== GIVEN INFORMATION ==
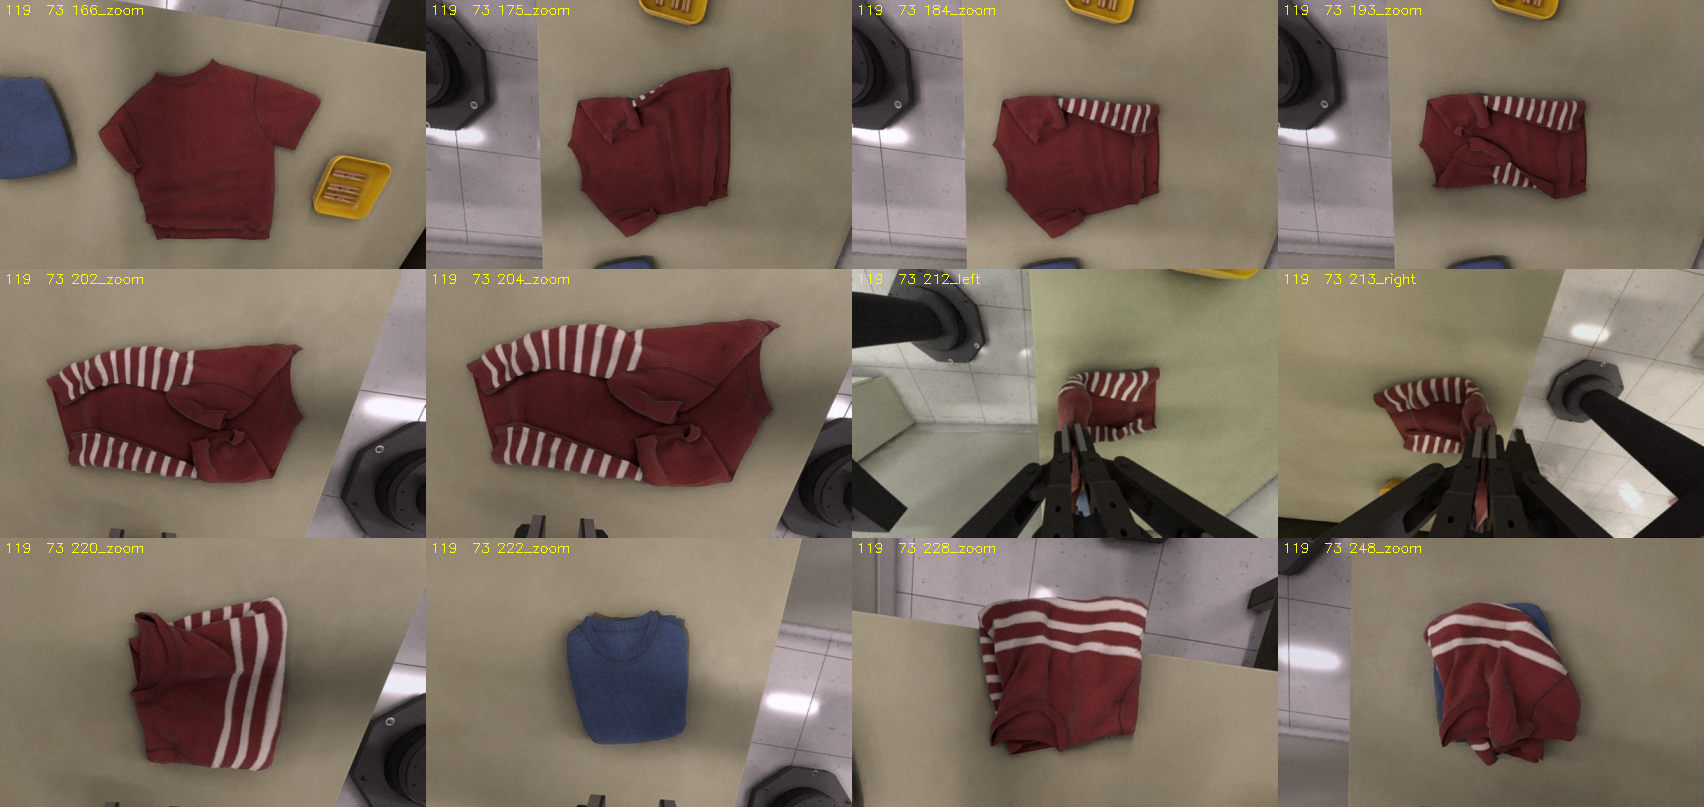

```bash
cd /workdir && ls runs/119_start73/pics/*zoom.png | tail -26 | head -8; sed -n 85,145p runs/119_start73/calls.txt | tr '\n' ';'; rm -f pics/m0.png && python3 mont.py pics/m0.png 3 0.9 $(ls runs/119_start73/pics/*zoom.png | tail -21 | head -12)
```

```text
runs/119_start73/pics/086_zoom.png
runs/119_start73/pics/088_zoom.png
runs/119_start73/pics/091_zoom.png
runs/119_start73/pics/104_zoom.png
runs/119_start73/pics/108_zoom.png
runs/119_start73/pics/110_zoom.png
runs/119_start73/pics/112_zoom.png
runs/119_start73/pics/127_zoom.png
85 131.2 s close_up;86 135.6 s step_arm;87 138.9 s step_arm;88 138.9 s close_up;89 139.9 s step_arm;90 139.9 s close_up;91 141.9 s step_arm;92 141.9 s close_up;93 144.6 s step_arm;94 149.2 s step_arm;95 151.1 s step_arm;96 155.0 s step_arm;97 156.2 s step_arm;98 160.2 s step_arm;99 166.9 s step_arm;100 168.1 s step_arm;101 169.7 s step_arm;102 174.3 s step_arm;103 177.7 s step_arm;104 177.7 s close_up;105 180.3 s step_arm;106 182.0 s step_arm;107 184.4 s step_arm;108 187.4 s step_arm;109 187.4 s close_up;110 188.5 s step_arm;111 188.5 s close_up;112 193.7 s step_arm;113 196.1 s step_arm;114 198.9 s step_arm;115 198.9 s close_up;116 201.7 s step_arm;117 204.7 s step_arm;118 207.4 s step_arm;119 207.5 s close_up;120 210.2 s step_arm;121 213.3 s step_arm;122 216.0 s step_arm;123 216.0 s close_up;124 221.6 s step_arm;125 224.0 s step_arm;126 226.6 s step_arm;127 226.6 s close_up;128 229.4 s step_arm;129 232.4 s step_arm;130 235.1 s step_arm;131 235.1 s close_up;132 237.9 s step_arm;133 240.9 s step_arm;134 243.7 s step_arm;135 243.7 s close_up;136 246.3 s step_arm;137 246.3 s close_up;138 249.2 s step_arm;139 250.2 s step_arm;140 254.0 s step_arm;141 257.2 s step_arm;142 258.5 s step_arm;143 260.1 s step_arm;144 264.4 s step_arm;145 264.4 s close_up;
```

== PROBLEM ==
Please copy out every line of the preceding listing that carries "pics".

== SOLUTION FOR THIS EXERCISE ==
cd /workdir && ls runs/119_start73/pics/*zoom.png | tail -26 | head -8; sed -n 85,145p runs/119_start73/calls.txt | tr '\n' ';'; rm -f pics/m0.png && python3 mont.py pics/m0.png 3 0.9 $(ls runs/119_start73/pics/*zoom.png | tail -21 | head -12)
runs/119_start73/pics/086_zoom.png
runs/119_start73/pics/088_zoom.png
runs/119_start73/pics/091_zoom.png
runs/119_start73/pics/104_zoom.png
runs/119_start73/pics/108_zoom.png
runs/119_start73/pics/110_zoom.png
runs/119_start73/pics/112_zoom.png
runs/119_start73/pics/127_zoom.png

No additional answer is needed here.